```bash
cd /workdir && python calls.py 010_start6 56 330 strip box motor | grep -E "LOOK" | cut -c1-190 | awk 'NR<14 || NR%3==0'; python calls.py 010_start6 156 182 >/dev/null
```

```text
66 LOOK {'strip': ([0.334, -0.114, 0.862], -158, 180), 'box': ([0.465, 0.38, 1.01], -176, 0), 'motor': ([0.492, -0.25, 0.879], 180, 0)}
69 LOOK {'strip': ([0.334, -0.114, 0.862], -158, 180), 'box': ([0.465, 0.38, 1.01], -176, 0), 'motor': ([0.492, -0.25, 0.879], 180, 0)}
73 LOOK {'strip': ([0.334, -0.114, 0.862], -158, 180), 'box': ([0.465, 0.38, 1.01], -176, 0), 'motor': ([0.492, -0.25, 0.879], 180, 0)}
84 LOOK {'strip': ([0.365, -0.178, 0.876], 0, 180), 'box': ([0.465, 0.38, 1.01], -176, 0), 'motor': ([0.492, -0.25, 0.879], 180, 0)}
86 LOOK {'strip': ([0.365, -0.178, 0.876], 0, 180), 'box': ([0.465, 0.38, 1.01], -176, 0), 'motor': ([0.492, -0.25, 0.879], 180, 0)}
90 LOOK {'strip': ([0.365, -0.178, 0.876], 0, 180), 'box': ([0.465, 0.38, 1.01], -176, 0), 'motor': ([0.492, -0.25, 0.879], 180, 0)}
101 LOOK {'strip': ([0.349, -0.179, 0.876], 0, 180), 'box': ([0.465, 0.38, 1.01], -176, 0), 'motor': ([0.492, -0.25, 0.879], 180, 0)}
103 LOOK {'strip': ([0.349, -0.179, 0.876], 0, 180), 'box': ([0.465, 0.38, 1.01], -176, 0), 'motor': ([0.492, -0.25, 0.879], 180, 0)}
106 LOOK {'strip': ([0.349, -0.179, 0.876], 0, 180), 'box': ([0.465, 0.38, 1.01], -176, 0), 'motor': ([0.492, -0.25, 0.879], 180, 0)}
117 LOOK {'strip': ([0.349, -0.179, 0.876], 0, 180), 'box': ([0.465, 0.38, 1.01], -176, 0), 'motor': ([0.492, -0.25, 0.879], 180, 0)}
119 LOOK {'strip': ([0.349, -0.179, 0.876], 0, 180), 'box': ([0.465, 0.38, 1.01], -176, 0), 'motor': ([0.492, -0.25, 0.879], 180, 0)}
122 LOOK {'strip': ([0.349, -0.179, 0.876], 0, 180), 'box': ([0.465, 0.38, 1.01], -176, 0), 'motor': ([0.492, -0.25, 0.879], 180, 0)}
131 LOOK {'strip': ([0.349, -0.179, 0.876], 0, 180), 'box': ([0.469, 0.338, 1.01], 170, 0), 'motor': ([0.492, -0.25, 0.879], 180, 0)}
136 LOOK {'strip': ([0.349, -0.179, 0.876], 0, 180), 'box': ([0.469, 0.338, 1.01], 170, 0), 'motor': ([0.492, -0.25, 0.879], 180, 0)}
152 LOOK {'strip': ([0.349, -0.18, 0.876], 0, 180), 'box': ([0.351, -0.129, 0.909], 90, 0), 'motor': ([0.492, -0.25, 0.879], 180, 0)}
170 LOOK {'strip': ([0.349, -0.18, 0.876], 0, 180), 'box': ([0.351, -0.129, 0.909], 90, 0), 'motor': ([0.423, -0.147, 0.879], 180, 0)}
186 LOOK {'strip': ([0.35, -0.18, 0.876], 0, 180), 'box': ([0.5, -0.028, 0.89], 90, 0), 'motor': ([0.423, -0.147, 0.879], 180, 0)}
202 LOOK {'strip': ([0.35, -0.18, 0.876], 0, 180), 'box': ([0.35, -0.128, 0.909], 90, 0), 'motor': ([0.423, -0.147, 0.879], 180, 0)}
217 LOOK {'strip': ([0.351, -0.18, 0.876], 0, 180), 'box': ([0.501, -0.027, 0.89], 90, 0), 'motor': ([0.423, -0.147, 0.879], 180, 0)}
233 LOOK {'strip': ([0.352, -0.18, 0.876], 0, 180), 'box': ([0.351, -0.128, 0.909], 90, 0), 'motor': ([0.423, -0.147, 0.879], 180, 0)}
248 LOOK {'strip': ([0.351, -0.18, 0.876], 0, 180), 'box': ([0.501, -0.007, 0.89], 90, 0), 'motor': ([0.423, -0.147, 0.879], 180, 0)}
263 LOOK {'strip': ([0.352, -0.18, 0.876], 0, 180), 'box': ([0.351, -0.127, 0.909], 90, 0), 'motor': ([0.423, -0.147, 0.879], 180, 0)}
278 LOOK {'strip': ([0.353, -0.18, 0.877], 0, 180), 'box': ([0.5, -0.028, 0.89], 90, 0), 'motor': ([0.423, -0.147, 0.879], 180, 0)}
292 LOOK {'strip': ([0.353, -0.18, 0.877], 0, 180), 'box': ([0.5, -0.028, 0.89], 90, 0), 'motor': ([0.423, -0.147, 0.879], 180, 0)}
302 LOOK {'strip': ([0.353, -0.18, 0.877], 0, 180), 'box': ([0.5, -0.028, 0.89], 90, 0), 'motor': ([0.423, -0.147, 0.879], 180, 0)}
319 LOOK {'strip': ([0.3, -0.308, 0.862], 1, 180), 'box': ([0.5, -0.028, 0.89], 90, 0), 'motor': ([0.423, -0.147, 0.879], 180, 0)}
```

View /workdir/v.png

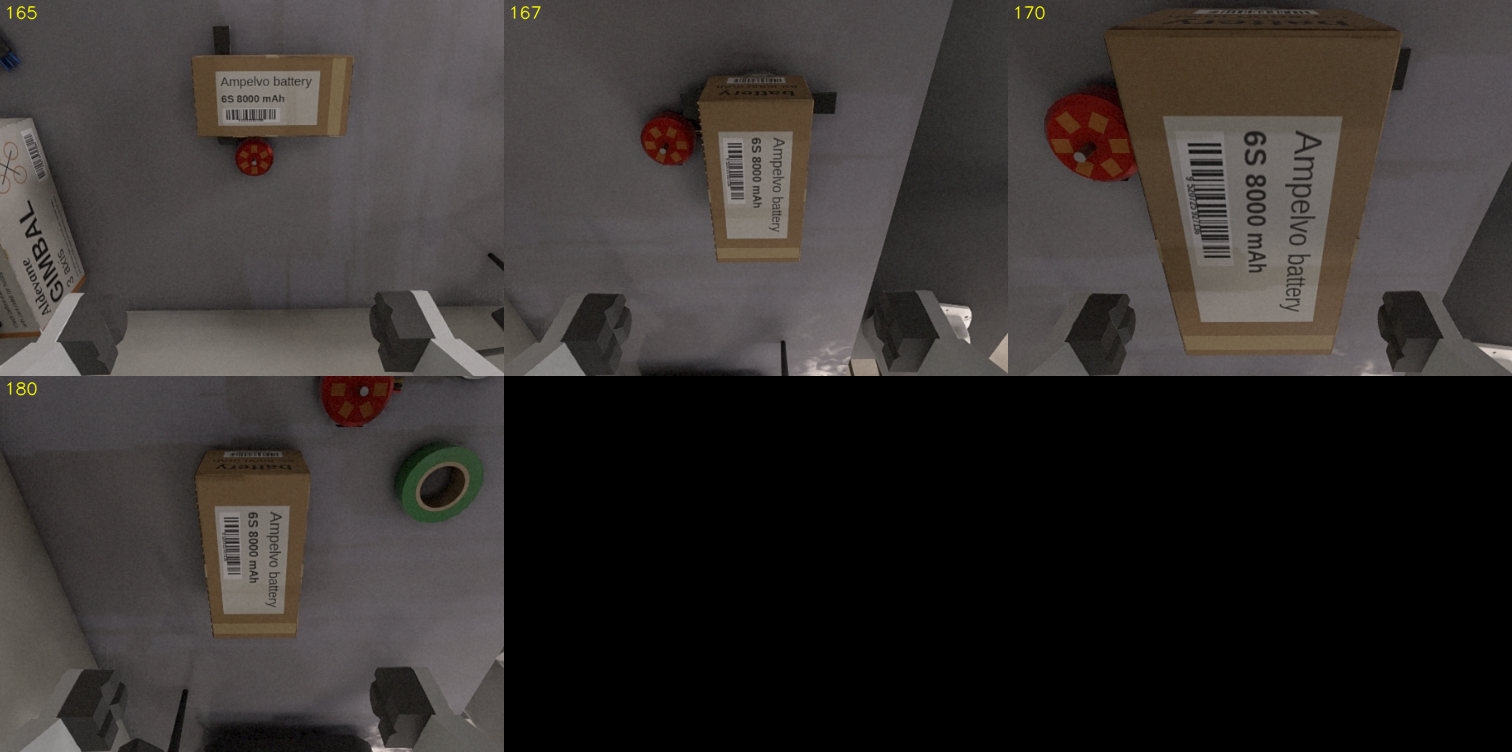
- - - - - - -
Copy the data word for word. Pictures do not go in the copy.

```bash
cd /workdir && python calls.py 010_start6 56 330 strip box motor | grep -E "LOOK" | cut -c1-190 | awk 'NR<14 || NR%3==0'; python calls.py 010_start6 156 182 >/dev/null
```

```text
66 LOOK {'strip': ([0.334, -0.114, 0.862], -158, 180), 'box': ([0.465, 0.38, 1.01], -176, 0), 'motor': ([0.492, -0.25, 0.879], 180, 0)}
69 LOOK {'strip': ([0.334, -0.114, 0.862], -158, 180), 'box': ([0.465, 0.38, 1.01], -176, 0), 'motor': ([0.492, -0.25, 0.879], 180, 0)}
73 LOOK {'strip': ([0.334, -0.114, 0.862], -158, 180), 'box': ([0.465, 0.38, 1.01], -176, 0), 'motor': ([0.492, -0.25, 0.879], 180, 0)}
84 LOOK {'strip': ([0.365, -0.178, 0.876], 0, 180), 'box': ([0.465, 0.38, 1.01], -176, 0), 'motor': ([0.492, -0.25, 0.879], 180, 0)}
86 LOOK {'strip': ([0.365, -0.178, 0.876], 0, 180), 'box': ([0.465, 0.38, 1.01], -176, 0), 'motor': ([0.492, -0.25, 0.879], 180, 0)}
90 LOOK {'strip': ([0.365, -0.178, 0.876], 0, 180), 'box': ([0.465, 0.38, 1.01], -176, 0), 'motor': ([0.492, -0.25, 0.879], 180, 0)}
101 LOOK {'strip': ([0.349, -0.179, 0.876], 0, 180), 'box': ([0.465, 0.38, 1.01], -176, 0), 'motor': ([0.492, -0.25, 0.879], 180, 0)}
103 LOOK {'strip': ([0.349, -0.179, 0.876], 0, 180), 'box': ([0.465, 0.38, 1.01], -176, 0), 'motor': ([0.492, -0.25, 0.879], 180, 0)}
106 LOOK {'strip': ([0.349, -0.179, 0.876], 0, 180), 'box': ([0.465, 0.38, 1.01], -176, 0), 'motor': ([0.492, -0.25, 0.879], 180, 0)}
117 LOOK {'strip': ([0.349, -0.179, 0.876], 0, 180), 'box': ([0.465, 0.38, 1.01], -176, 0), 'motor': ([0.492, -0.25, 0.879], 180, 0)}
119 LOOK {'strip': ([0.349, -0.179, 0.876], 0, 180), 'box': ([0.465, 0.38, 1.01], -176, 0), 'motor': ([0.492, -0.25, 0.879], 180, 0)}
122 LOOK {'strip': ([0.349, -0.179, 0.876], 0, 180), 'box': ([0.465, 0.38, 1.01], -176, 0), 'motor': ([0.492, -0.25, 0.879], 180, 0)}
131 LOOK {'strip': ([0.349, -0.179, 0.876], 0, 180), 'box': ([0.469, 0.338, 1.01], 170, 0), 'motor': ([0.492, -0.25, 0.879], 180, 0)}
136 LOOK {'strip': ([0.349, -0.179, 0.876], 0, 180), 'box': ([0.469, 0.338, 1.01], 170, 0), 'motor': ([0.492, -0.25, 0.879], 180, 0)}
152 LOOK {'strip': ([0.349, -0.18, 0.876], 0, 180), 'box': ([0.351, -0.129, 0.909], 90, 0), 'motor': ([0.492, -0.25, 0.879], 180, 0)}
170 LOOK {'strip': ([0.349, -0.18, 0.876], 0, 180), 'box': ([0.351, -0.129, 0.909], 90, 0), 'motor': ([0.423, -0.147, 0.879], 180, 0)}
186 LOOK {'strip': ([0.35, -0.18, 0.876], 0, 180), 'box': ([0.5, -0.028, 0.89], 90, 0), 'motor': ([0.423, -0.147, 0.879], 180, 0)}
202 LOOK {'strip': ([0.35, -0.18, 0.876], 0, 180), 'box': ([0.35, -0.128, 0.909], 90, 0), 'motor': ([0.423, -0.147, 0.879], 180, 0)}
217 LOOK {'strip': ([0.351, -0.18, 0.876], 0, 180), 'box': ([0.501, -0.027, 0.89], 90, 0), 'motor': ([0.423, -0.147, 0.879], 180, 0)}
233 LOOK {'strip': ([0.352, -0.18, 0.876], 0, 180), 'box': ([0.351, -0.128, 0.909], 90, 0), 'motor': ([0.423, -0.147, 0.879], 180, 0)}
248 LOOK {'strip': ([0.351, -0.18, 0.876], 0, 180), 'box': ([0.501, -0.007, 0.89], 90, 0), 'motor': ([0.423, -0.147, 0.879], 180, 0)}
263 LOOK {'strip': ([0.352, -0.18, 0.876], 0, 180), 'box': ([0.351, -0.127, 0.909], 90, 0), 'motor': ([0.423, -0.147, 0.879], 180, 0)}
278 LOOK {'strip': ([0.353, -0.18, 0.877], 0, 180), 'box': ([0.5, -0.028, 0.89], 90, 0), 'motor': ([0.423, -0.147, 0.879], 180, 0)}
292 LOOK {'strip': ([0.353, -0.18, 0.877], 0, 180), 'box': ([0.5, -0.028, 0.89], 90, 0), 'motor': ([0.423, -0.147, 0.879], 180, 0)}
302 LOOK {'strip': ([0.353, -0.18, 0.877], 0, 180), 'box': ([0.5, -0.028, 0.89], 90, 0), 'motor': ([0.423, -0.147, 0.879], 180, 0)}
319 LOOK {'strip': ([0.3, -0.308, 0.862], 1, 180), 'box': ([0.5, -0.028, 0.89], 90, 0), 'motor': ([0.423, -0.147, 0.879], 180, 0)}
```

View /workdir/v.png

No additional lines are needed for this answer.